Mute Schimpf doesn’t want to eat American chicken. That’s because most U.S. poultry is chilled in antimicrobial baths that can include chlorine to keep salmonella and other bacteria in check. In Europe, chlorine treatment was banned in the 1990s out of fear that it could cause cancer.
"In Europe there is definitely a disgust about chlorinated chicken," says Schimpf, a food activist with Friends of the Earth Europe, an environmental group.
The chlorine vs. no chlorine debate has come up a lot recently in the context of a massive trans-Atlantic trade agreement. This week, negotiators from Europe and the U.S. are meeting in Washington for a seventh round of talks aimed at creating the Transatlantic Trade and Investment Partnership, or TTIP.
…The EU…operates on the precautionary principle, a kind of abundance of caution when it comes to any substance that enters your body.

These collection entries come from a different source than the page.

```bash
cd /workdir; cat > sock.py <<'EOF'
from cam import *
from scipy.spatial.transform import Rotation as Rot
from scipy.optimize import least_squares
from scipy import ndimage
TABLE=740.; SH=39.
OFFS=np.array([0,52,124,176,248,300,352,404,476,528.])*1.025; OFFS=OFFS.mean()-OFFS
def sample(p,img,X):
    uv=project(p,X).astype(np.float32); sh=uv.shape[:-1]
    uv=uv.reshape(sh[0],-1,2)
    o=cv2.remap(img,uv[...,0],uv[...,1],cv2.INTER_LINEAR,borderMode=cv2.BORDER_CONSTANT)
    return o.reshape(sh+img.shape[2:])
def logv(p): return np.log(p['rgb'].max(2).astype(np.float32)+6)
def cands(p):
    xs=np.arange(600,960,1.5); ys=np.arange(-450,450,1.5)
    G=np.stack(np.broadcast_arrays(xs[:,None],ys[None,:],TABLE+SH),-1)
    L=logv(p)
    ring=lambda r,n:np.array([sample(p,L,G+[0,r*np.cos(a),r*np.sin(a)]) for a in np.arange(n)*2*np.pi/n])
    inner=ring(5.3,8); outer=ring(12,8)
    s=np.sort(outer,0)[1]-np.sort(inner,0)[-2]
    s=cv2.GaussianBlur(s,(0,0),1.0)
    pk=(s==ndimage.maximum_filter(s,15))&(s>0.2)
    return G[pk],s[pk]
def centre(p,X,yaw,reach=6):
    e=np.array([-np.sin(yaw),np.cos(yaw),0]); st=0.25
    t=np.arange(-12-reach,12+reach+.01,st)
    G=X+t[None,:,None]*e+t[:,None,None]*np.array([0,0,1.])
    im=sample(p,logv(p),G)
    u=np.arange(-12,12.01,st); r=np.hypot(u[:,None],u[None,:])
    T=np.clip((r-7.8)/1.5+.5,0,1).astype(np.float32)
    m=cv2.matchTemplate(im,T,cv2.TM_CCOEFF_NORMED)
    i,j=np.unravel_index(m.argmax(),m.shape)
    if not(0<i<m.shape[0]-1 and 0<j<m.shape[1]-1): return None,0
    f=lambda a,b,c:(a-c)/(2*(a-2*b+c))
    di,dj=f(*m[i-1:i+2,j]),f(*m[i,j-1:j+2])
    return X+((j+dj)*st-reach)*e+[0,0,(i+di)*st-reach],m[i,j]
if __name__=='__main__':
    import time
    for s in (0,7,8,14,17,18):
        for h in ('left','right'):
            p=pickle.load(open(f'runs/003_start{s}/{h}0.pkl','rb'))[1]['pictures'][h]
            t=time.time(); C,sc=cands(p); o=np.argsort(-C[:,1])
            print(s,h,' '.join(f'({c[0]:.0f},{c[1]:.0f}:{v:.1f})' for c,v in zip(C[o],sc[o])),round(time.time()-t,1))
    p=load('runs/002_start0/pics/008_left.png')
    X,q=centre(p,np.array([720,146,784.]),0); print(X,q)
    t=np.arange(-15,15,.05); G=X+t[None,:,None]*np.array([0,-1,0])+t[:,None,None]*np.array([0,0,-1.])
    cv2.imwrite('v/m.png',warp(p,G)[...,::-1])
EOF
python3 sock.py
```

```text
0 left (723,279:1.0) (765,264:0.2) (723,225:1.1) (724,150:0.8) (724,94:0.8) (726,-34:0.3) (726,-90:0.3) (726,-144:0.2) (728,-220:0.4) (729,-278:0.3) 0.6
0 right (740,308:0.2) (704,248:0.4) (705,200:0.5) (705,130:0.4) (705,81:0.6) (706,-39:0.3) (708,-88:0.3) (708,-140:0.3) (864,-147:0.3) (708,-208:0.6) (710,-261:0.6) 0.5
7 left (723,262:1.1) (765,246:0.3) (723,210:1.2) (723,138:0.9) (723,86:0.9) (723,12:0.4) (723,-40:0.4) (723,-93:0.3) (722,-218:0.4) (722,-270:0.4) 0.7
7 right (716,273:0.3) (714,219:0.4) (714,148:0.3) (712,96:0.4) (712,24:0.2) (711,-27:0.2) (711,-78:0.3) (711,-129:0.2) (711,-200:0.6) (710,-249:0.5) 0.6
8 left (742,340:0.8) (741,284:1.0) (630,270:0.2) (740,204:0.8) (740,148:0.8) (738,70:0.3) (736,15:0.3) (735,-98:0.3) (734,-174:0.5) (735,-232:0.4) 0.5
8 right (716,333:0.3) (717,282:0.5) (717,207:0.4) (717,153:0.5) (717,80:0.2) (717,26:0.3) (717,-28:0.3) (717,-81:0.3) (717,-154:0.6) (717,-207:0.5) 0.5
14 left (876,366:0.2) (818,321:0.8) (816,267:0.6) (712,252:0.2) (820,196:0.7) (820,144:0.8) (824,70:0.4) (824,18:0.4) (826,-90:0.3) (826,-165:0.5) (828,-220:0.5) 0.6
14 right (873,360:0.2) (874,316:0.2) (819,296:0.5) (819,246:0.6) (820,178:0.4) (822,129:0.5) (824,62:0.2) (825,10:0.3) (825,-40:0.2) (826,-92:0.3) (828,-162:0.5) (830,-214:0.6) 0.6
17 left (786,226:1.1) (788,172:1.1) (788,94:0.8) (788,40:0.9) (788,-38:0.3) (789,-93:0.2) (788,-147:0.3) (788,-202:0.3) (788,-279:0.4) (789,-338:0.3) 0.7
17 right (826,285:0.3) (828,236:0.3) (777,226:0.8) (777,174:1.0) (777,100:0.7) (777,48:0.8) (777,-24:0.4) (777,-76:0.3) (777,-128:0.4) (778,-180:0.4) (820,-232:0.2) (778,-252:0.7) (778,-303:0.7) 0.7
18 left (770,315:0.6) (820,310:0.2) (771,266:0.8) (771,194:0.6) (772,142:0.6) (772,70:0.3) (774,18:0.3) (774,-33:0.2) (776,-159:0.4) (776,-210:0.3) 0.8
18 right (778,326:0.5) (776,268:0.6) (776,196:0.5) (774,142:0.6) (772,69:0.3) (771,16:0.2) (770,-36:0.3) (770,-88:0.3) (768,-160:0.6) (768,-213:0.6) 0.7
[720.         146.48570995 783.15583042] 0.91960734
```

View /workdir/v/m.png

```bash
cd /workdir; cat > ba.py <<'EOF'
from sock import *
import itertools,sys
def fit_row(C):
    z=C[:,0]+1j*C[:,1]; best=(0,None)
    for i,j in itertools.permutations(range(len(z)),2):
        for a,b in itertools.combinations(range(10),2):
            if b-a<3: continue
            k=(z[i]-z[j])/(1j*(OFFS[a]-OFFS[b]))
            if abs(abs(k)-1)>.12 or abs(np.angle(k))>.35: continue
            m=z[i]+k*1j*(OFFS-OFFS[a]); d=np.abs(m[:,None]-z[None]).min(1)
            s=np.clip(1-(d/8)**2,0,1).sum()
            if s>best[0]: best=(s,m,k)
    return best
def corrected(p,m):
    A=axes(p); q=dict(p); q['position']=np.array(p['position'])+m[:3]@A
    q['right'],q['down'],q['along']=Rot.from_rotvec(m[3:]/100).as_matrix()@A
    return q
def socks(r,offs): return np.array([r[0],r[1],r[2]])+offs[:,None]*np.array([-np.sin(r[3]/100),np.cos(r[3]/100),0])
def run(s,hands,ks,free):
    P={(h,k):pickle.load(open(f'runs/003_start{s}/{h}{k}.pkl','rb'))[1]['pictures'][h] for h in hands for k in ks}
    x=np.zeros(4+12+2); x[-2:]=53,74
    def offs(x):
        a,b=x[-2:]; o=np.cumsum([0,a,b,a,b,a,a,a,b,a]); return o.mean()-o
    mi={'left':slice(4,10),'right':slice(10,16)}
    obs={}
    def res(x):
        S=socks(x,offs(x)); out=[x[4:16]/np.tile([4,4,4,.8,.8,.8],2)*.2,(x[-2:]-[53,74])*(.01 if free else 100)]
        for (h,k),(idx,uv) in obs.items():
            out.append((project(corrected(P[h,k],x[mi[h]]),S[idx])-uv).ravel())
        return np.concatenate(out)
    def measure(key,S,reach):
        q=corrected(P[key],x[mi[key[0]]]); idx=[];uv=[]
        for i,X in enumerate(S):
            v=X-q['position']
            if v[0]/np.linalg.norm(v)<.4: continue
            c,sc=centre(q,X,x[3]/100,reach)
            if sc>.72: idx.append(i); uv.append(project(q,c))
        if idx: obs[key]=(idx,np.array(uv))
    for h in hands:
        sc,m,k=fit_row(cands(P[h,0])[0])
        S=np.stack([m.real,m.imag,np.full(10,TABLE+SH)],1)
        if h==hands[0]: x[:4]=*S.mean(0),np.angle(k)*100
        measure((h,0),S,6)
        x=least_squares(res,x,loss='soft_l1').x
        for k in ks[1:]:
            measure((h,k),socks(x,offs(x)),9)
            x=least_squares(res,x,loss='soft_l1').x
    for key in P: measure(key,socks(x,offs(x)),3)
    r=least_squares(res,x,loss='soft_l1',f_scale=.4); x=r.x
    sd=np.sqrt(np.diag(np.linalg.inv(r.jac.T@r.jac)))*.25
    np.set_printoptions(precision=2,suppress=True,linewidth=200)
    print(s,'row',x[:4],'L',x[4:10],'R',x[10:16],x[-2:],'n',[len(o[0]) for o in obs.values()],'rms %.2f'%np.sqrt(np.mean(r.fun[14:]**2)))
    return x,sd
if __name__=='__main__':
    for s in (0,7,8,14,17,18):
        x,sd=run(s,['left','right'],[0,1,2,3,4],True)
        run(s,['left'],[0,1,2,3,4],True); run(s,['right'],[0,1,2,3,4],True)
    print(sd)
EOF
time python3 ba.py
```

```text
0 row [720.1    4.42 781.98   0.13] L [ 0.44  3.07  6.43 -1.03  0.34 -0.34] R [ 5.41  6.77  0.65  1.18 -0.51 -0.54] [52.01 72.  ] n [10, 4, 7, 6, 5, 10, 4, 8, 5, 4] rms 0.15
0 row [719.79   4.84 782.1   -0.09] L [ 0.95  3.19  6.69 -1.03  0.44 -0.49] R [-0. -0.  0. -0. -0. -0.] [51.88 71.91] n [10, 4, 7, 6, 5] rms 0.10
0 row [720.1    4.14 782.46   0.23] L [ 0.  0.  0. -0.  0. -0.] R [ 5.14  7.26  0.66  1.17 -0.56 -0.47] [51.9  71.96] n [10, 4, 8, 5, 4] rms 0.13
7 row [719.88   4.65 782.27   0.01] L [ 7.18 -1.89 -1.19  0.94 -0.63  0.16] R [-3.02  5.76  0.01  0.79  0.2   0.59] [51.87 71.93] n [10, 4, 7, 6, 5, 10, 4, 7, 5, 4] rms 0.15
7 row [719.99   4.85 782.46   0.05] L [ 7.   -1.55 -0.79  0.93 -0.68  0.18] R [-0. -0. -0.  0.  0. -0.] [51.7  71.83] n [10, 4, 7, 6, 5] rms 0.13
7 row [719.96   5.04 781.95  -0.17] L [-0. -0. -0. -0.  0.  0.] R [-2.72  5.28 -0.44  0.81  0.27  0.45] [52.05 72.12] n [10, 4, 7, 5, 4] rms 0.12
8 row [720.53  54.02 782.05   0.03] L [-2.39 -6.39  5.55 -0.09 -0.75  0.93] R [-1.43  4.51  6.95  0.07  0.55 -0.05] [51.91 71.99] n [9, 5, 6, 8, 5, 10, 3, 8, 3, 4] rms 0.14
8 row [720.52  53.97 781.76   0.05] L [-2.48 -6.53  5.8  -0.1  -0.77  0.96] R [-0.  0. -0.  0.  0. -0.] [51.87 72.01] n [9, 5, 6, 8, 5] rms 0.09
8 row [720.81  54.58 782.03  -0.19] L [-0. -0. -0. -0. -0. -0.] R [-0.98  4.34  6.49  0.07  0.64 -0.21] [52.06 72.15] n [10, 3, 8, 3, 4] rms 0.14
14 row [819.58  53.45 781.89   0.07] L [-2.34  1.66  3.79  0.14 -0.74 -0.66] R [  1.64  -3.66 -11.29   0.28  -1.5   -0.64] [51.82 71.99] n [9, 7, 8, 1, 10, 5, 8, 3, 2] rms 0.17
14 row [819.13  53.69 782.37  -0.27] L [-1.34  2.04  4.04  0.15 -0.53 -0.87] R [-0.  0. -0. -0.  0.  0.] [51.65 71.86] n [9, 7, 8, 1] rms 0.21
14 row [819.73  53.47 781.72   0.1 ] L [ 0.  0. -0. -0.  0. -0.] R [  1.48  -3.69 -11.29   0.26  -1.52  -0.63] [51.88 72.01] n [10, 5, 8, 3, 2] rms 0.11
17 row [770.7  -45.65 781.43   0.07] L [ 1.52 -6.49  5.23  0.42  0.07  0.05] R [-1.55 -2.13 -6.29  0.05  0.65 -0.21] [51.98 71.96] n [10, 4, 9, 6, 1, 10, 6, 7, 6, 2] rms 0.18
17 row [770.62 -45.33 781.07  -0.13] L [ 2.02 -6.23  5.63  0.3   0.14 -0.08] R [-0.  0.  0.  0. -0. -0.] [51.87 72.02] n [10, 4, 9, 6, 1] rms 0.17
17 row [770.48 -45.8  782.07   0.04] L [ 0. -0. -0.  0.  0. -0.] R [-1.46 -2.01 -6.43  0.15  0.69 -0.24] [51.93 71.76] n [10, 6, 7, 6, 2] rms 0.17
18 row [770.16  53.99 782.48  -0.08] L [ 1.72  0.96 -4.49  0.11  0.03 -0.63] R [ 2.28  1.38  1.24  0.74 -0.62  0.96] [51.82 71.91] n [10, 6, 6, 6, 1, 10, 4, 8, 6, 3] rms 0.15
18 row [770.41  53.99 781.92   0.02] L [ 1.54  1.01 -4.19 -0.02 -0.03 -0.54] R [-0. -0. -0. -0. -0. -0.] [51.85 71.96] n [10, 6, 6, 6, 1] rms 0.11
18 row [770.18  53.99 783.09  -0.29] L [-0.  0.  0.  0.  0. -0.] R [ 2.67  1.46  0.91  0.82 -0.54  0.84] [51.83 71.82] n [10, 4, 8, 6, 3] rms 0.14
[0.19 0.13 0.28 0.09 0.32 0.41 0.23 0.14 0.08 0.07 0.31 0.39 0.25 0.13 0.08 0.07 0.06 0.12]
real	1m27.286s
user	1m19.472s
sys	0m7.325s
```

"In Europe, their efforts to control foodborne illness is all in the live bird. For example, the grandparent stock, the breeder stock that makes the egg of the chicken we eat eventually — all of those flocks of chicken are tested regularly for salmonella," Russell says. If any of these chickens test positive, farmers have to get rid of the entire flock.
With this method, Europeans have reduced salmonella in their chicken to just 2 percent, Russell says, but the process took 20 years.
Europeans have pushed for some of the toughest food-safety standards in the world. They want to eat fresh chicken that’s air-chilled rather than dumped in chlorinated water tanks, says Cees Vermeeren, who manages the European Association of Poultry Processors and Poultry Trade.
"The main principle of the European food policy is a farm-to-fork approach, and you may say that is fundamentally different from what’s happening outside Europe in many places," Vermeeren says.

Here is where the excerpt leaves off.